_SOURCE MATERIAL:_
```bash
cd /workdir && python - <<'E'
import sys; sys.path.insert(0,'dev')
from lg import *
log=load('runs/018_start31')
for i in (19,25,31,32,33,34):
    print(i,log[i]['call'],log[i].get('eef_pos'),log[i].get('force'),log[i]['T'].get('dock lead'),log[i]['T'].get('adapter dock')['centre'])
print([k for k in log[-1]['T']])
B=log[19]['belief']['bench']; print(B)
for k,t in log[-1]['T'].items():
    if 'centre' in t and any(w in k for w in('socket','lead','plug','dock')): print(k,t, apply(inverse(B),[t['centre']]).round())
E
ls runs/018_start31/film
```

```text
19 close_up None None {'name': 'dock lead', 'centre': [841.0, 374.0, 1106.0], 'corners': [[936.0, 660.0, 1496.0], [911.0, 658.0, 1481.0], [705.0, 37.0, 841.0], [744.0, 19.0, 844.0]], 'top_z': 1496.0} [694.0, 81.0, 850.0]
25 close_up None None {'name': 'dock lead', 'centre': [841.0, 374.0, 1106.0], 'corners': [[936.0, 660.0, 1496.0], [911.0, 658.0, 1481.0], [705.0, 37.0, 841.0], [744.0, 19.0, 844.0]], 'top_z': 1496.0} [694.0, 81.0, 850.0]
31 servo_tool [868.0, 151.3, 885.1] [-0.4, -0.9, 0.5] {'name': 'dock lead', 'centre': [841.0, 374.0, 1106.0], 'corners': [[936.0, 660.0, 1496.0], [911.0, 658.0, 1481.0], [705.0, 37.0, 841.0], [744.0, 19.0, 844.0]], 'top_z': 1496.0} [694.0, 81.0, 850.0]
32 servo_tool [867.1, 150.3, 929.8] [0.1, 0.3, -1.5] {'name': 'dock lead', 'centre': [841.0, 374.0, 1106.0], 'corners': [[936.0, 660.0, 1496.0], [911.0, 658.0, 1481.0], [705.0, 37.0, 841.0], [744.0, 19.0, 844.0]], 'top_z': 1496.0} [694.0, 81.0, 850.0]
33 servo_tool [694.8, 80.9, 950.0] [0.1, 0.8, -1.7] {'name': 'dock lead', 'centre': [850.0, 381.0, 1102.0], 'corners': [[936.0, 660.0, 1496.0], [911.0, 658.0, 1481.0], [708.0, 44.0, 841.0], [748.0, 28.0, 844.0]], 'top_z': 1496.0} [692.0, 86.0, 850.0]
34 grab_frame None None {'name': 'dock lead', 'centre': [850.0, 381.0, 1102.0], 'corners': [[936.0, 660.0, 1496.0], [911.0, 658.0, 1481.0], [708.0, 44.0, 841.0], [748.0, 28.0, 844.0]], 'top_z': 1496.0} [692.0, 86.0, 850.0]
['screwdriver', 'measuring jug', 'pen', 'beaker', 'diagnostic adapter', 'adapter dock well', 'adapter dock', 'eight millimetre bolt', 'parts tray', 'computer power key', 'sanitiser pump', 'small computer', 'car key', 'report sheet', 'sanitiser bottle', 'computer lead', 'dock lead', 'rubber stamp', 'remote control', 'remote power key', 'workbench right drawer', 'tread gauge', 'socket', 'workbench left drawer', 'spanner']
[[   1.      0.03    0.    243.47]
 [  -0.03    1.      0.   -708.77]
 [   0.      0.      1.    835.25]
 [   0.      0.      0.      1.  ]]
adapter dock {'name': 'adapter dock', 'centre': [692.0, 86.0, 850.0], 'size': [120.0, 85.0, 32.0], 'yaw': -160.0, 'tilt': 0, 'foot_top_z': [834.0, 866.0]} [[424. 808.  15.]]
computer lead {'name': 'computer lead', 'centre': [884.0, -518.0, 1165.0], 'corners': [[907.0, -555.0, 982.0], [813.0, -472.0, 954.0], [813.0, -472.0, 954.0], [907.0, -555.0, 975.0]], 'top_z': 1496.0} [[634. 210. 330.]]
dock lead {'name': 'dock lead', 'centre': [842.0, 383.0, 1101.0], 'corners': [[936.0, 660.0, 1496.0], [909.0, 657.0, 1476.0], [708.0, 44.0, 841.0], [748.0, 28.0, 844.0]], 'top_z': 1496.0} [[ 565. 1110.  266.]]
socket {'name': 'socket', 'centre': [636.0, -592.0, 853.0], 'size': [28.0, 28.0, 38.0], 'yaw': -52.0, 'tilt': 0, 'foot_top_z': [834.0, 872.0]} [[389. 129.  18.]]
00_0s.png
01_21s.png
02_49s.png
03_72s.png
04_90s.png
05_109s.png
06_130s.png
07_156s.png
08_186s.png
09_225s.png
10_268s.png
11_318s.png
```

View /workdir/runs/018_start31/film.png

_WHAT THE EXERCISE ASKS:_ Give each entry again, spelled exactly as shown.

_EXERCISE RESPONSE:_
```bash
cd /workdir && python - <<'E'
import sys; sys.path.insert(0,'dev')
from lg import *
log=load('runs/018_start31')
for i in (19,25,31,32,33,34):
    print(i,log[i]['call'],log[i].get('eef_pos'),log[i].get('force'),log[i]['T'].get('dock lead'),log[i]['T'].get('adapter dock')['centre'])
print([k for k in log[-1]['T']])
B=log[19]['belief']['bench']; print(B)
for k,t in log[-1]['T'].items():
    if 'centre' in t and any(w in k for w in('socket','lead','plug','dock')): print(k,t, apply(inverse(B),[t['centre']]).round())
E
ls runs/018_start31/film
```

```text
19 close_up None None {'name': 'dock lead', 'centre': [841.0, 374.0, 1106.0], 'corners': [[936.0, 660.0, 1496.0], [911.0, 658.0, 1481.0], [705.0, 37.0, 841.0], [744.0, 19.0, 844.0]], 'top_z': 1496.0} [694.0, 81.0, 850.0]
25 close_up None None {'name': 'dock lead', 'centre': [841.0, 374.0, 1106.0], 'corners': [[936.0, 660.0, 1496.0], [911.0, 658.0, 1481.0], [705.0, 37.0, 841.0], [744.0, 19.0, 844.0]], 'top_z': 1496.0} [694.0, 81.0, 850.0]
31 servo_tool [868.0, 151.3, 885.1] [-0.4, -0.9, 0.5] {'name': 'dock lead', 'centre': [841.0, 374.0, 1106.0], 'corners': [[936.0, 660.0, 1496.0], [911.0, 658.0, 1481.0], [705.0, 37.0, 841.0], [744.0, 19.0, 844.0]], 'top_z': 1496.0} [694.0, 81.0, 850.0]
32 servo_tool [867.1, 150.3, 929.8] [0.1, 0.3, -1.5] {'name': 'dock lead', 'centre': [841.0, 374.0, 1106.0], 'corners': [[936.0, 660.0, 1496.0], [911.0, 658.0, 1481.0], [705.0, 37.0, 841.0], [744.0, 19.0, 844.0]], 'top_z': 1496.0} [694.0, 81.0, 850.0]
33 servo_tool [694.8, 80.9, 950.0] [0.1, 0.8, -1.7] {'name': 'dock lead', 'centre': [850.0, 381.0, 1102.0], 'corners': [[936.0, 660.0, 1496.0], [911.0, 658.0, 1481.0], [708.0, 44.0, 841.0], [748.0, 28.0, 844.0]], 'top_z': 1496.0} [692.0, 86.0, 850.0]
34 grab_frame None None {'name': 'dock lead', 'centre': [850.0, 381.0, 1102.0], 'corners': [[936.0, 660.0, 1496.0], [911.0, 658.0, 1481.0], [708.0, 44.0, 841.0], [748.0, 28.0, 844.0]], 'top_z': 1496.0} [692.0, 86.0, 850.0]
['screwdriver', 'measuring jug', 'pen', 'beaker', 'diagnostic adapter', 'adapter dock well', 'adapter dock', 'eight millimetre bolt', 'parts tray', 'computer power key', 'sanitiser pump', 'small computer', 'car key', 'report sheet', 'sanitiser bottle', 'computer lead', 'dock lead', 'rubber stamp', 'remote control', 'remote power key', 'workbench right drawer', 'tread gauge', 'socket', 'workbench left drawer', 'spanner']
[[   1.      0.03    0.    243.47]
 [  -0.03    1.      0.   -708.77]
 [   0.      0.      1.    835.25]
 [   0.      0.      0.      1.  ]]
adapter dock {'name': 'adapter dock', 'centre': [692.0, 86.0, 850.0], 'size': [120.0, 85.0, 32.0], 'yaw': -160.0, 'tilt': 0, 'foot_top_z': [834.0, 866.0]} [[424. 808.  15.]]
computer lead {'name': 'computer lead', 'centre': [884.0, -518.0, 1165.0], 'corners': [[907.0, -555.0, 982.0], [813.0, -472.0, 954.0], [813.0, -472.0, 954.0], [907.0, -555.0, 975.0]], 'top_z': 1496.0} [[634. 210. 330.]]
dock lead {'name': 'dock lead', 'centre': [842.0, 383.0, 1101.0], 'corners': [[936.0, 660.0, 1496.0], [909.0, 657.0, 1476.0], [708.0, 44.0, 841.0], [748.0, 28.0, 844.0]], 'top_z': 1496.0} [[ 565. 1110.  266.]]
socket {'name': 'socket', 'centre': [636.0, -592.0, 853.0], 'size': [28.0, 28.0, 38.0], 'yaw': -52.0, 'tilt': 0, 'foot_top_z': [834.0, 872.0]} [[389. 129.  18.]]
00_0s.png
01_21s.png
02_49s.png
03_72s.png
04_90s.png
05_109s.png
06_130s.png
07_156s.png
08_186s.png
09_225s.png
10_268s.png
11_318s.png
```

View /workdir/runs/018_start31/film.png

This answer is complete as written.